Ülkemizin güneyinde, Irak’ta ve Suriye’de, yıllardan beri devam eden savaşlardan, iç karışıklıklardan sonra yaklaşık üç haftadır Rusya’nın Ukrayna’ya karşı yürüttüğü saldırılar neticesinde milyonlarca Ukraynalı mülteci başta komşu ülkeler olmak üzere başka ülkelere iltica ediyor.
Rusya’ya karşı Batı tarafından yapılan ambargo sadece askeri ve ekonomik düzlemde değil kültür ve sanat alanında da etkisini her geçen gün arttırarak devam ediyor. Amerikalı ve Avrupalı şirketler hızlı bir şekilde Rusya’daki faaliyetlerini durdururken kültür-sanat kurumlarında da benzer bir yaklaşım söz konusu. Batı, her zaman olduğu gibi şimdi de kantarın topunu kaçırıp şu an yaşananlarla hiç alakası olmayan sanatçılara karşı, sadece Rus oldukları için ambargo uyguluyor. İngiltere merkezli müzayede şirketleri Christie’s, Sothbey’s gibi kurumlarda Rus sanatçılara ait eserlerin satışı durduruldu. Rusya da Avrupa’daki müzelere ve galerilere ödünç olarak verdiği eserleri almak için hızlı hareket etmeye çalışıyor çünkü böyle giderse Batılı devletlerin Rus devletine ait bu eserlere el koymaları da hiç şaşırtıcı olmayacak.

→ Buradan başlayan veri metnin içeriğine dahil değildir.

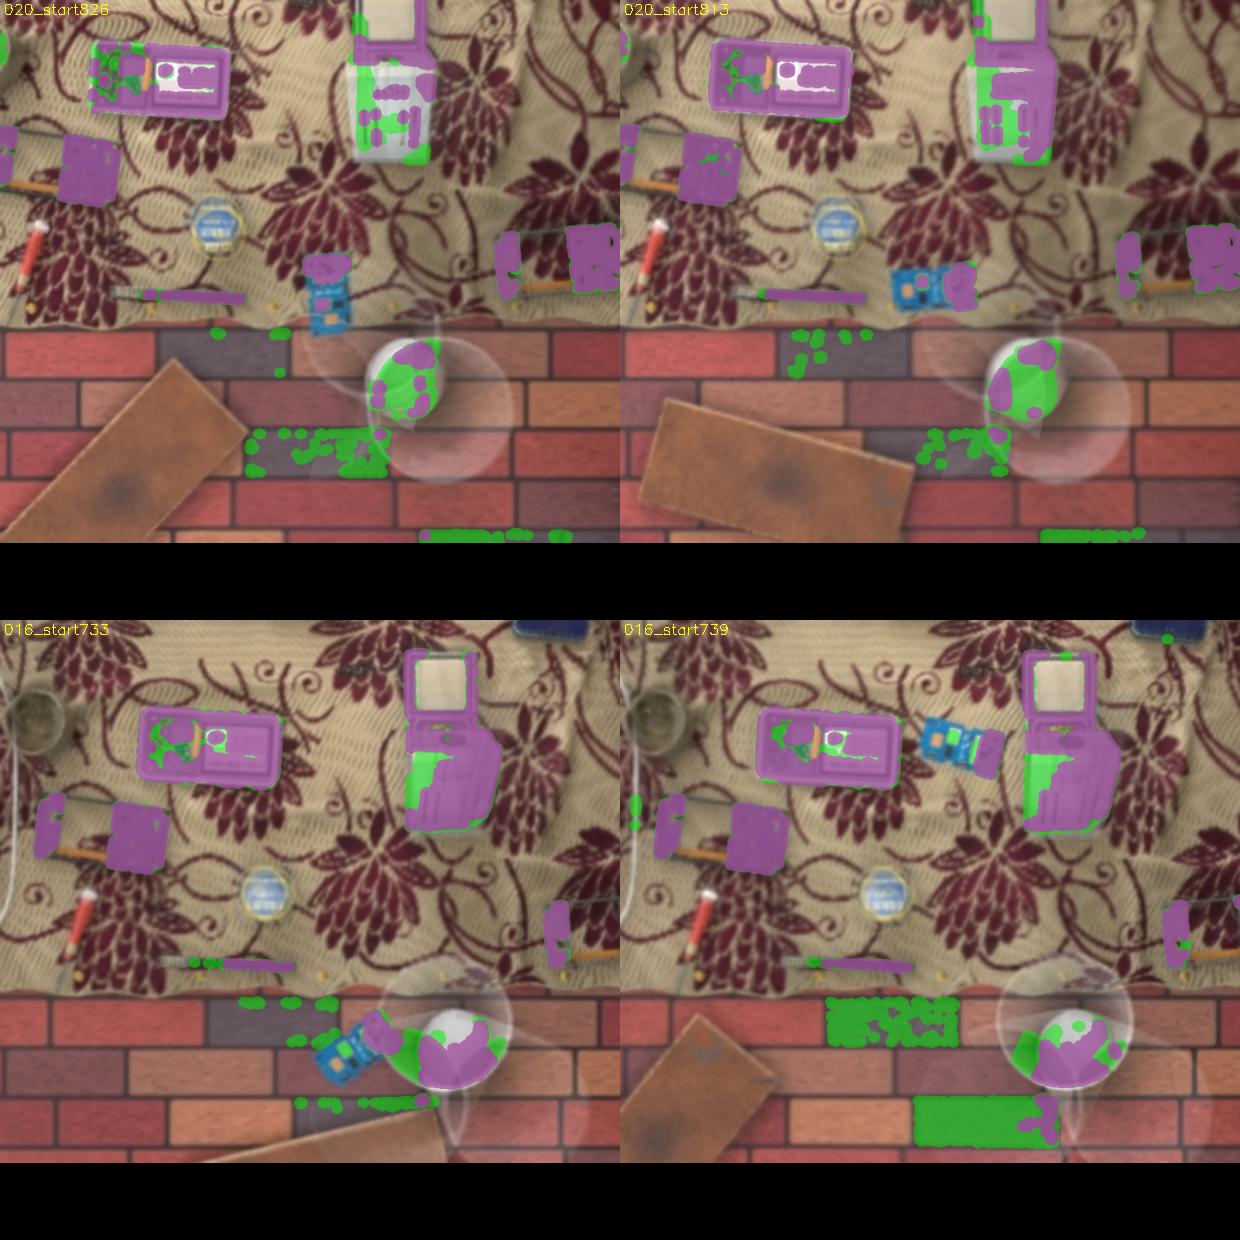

Türkiye açısından ise durum biraz daha farklı. Biz hem Ukrayna’yla hem de Rusya’yla diyaloğumuzu sürdürüp iki ülkenin de güvendiği bir konumda duruyoruz. Antalya Diplomasi Forumu’nda iki ülkenin dışişleri bakanlarının, Dışişleri Bakanımız Mevlüt Çavuşoğlu’yla üçlü bir toplantı yapması bunun en net göstergelerinden biri.
Önemli bir durak
Devletler nezdinde durum böyleyken sanat dünyası açısından da pek farklı değil. Hem Ukraynalı hem de Rus sanatçılar için İstanbul tarihte bir kez daha güvenli bir sığınak. 1917 yılında Rus Devrimi’ne karşı mücadele eden Beyaz ordunun mensupları yaşadıkları yenilgi sonrası işgal altındaki İstanbul’a gelmişti. Bir müddet İstanbul’da kalan Beyaz Ruslar buradan başka Avrupa ülkelerine geçmişlerdi. Lakin onların İstanbul’da bulundukları dönemde şehre getirdikleri hareketlilik ve kültürel dönüşümün izleri bugün bile devam ediyor. Örneğin hepimizin bildiği Maksim Gazinosu bu tarihlerde bir Rus tarafından kurulup işletildi.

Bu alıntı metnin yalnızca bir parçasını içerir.